I was a twelve-year-old boy when I found myself laying on the ground outside my middle school, crying and screaming because my arm had just snapped like a twig, loudly enough that I knew it was broken by the sound before I'd even begun to feel it.
This wasn't an accident. I'd been shoved into that wall by a gang of knuckleheads just as I was stepping out of school for the day, heading towards my bike and a wonderful reprieve from the torment I suffered through every day.
And I hadn't done anything to deserve it.
This wasn't, of course, the first such bit of fun I'd received at the hands of these people- a week prior to this, they'd attempted (unsuccessfully) to throw me in a dumpster behind a grocery store. Prior to that, I'd been body-checked into lockers, had my chocolate milk dumped on me, and, of course, simply mocked until I wanted to just leave and never come back.
I had virtually no friends, save one, and I spent all my time at home. I'd never done anything to hurt anyone. Why the cruelty?
Because I was delicately thin, maybe. Or my predilection for really big words (like "predilection.") Or my admittedly high, effeminate voice. Or the way I sucked up to teachers, my fondness for art, or the way that I used to cry- yes, cry- if I was teased or pushed around enough.
Predictably, they called me "faggot." It was practically a form of punctuation for them.
I wasn't, however, gay- actually, I was crazy in love with this girl named Abby... but that's neither here nor there.
It wouldn't have been right to tease me, beat me up, follow me home from school, even if I HAD been gay. But to kids, there's a difference. Children live in a world of simple logic, good guys and bad guys, people who are okay to make fun of, and people who aren't. And "gay" people, whether they're actually gay, or just Trekkies who never really understood football, are okay to be the target of such boys-will-be-boys posturing.

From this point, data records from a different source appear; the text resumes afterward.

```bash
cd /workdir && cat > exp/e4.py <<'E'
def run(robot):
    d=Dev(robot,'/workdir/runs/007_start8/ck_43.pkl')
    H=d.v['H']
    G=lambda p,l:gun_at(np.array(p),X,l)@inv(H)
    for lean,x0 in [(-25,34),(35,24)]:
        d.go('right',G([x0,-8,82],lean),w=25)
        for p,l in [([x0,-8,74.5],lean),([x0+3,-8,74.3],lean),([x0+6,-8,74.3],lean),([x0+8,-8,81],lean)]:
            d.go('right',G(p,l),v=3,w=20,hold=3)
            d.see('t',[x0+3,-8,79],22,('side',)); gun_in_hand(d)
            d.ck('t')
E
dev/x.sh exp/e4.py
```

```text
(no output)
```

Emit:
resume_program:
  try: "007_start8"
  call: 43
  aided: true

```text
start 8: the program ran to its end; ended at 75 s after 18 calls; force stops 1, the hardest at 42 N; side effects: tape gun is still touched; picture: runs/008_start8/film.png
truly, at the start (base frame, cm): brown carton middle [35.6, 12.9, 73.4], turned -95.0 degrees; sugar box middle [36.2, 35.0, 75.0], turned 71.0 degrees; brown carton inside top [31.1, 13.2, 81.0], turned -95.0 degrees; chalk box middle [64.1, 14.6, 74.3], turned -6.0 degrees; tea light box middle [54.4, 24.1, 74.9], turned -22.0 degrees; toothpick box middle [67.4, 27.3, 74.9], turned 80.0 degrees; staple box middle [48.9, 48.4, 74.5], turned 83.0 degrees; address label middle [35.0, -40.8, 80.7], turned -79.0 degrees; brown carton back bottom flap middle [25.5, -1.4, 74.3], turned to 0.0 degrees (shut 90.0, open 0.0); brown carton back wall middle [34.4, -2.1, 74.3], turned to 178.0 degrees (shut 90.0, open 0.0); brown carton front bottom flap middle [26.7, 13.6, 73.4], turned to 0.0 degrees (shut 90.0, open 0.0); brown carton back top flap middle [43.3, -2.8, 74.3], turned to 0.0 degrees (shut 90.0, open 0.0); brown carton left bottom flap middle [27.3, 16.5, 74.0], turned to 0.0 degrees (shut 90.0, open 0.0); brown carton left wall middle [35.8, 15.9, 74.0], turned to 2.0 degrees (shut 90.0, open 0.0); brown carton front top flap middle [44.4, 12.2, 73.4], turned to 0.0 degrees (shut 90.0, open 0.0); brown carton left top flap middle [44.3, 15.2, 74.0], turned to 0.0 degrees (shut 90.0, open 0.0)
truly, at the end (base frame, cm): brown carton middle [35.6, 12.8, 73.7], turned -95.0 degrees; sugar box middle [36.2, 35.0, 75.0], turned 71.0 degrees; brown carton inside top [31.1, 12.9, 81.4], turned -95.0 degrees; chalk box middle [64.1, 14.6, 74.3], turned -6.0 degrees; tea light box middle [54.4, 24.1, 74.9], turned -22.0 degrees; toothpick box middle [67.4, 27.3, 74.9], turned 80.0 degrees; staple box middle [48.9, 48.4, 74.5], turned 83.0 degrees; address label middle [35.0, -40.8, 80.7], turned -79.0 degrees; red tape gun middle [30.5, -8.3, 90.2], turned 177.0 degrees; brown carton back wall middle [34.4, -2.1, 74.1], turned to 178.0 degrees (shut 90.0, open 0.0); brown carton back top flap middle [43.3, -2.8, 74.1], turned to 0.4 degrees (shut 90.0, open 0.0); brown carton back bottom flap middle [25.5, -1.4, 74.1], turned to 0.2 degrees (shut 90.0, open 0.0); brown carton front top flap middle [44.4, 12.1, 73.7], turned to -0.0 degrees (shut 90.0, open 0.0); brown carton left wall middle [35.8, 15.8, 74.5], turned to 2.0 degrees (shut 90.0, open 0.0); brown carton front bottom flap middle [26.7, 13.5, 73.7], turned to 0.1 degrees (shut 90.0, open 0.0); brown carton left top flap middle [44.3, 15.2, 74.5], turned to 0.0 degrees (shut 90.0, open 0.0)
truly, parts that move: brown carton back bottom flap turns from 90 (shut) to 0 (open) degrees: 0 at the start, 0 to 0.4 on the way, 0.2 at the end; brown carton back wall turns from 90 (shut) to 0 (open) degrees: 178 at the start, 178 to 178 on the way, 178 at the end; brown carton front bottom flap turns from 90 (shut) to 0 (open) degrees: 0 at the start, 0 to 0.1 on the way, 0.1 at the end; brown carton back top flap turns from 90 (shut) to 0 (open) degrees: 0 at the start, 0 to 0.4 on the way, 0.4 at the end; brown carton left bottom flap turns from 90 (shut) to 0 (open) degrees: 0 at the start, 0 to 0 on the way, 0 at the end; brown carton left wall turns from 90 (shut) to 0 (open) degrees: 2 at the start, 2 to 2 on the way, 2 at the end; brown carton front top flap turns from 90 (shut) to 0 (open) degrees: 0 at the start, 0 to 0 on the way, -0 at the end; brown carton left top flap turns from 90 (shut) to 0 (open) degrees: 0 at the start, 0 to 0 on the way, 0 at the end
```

And they learn this from their parents. They glean subtle cues, they listen when you're talking, and they extrapolate on it. And since every middle school is fucking Lord of the Flies with passing periods, they're not content to keep their contempt seething behind composed faces and platitudes. Instead, they belt you in the nose and make your life a living hell that parents seem completely incapable of remembering by the time they're 30.
But being a kid- being a geeky kid- is hell. The kind of hell where you're always walking fast, shoulders hunched, head down, trying not to be seen or caught. The kind where a momentary daydream about saving Abby from a group of terrorists by crawling through air vents gets interrupted with an outstretched leg and a helpful shove to send your chin into the carpet. The kind of hell where you can't even change clothes for gym class, not because you're ashamed of your body, but because you're terrified of the vulnerability that will result from having your shirt over your face for even the briefest of seconds.
As long as society keeps implying that some people are less than other people, as long as we can rationalize some things away as being "choices" or "moral weakness" or simple oddity, people will keep passing that on to their children. And those snarling terrors with clenched fists in the hallways are nothing but the physical embodiment of their parents' souls, doing in person what mommy and daddy do at the ballot box, or with their wallets.
Kids don't have to be bastards, not like this. Kids don't have to grow up knowing that it's okay to pick on people if they're a certain way.
And I'm lucky- my only real crime was being sensitive and slight of frame. I'm well over six feet tall now, and my sarcasm can eat through bone. But if you're a homosexual adult, every day is junior high. Every day is a new opportunity for someone to trip you up or knock you down or strip your rights or treat you unfairly, not because of what you've done, but because of who you are.
Our children see the hypocrisy of our message when we say "all men are created equal" and act differently. And until we really join hands and acknowledge that we're all the same, all deserving, all equal, gym class is going to be Thunderdome for little kids with a fondness for Spock.
Saying "fag" should be grounds for suspension, just like it would be if they called someone a "nigger." And our society needs to tell people that stuff like this IS NOT OKAY.
People who remember childhood as an idyllic time were obviously never children. And people who think that they're letting gays slide with some hedonistic life of fun and sex are forgetting what it's like to be the one getting picked on.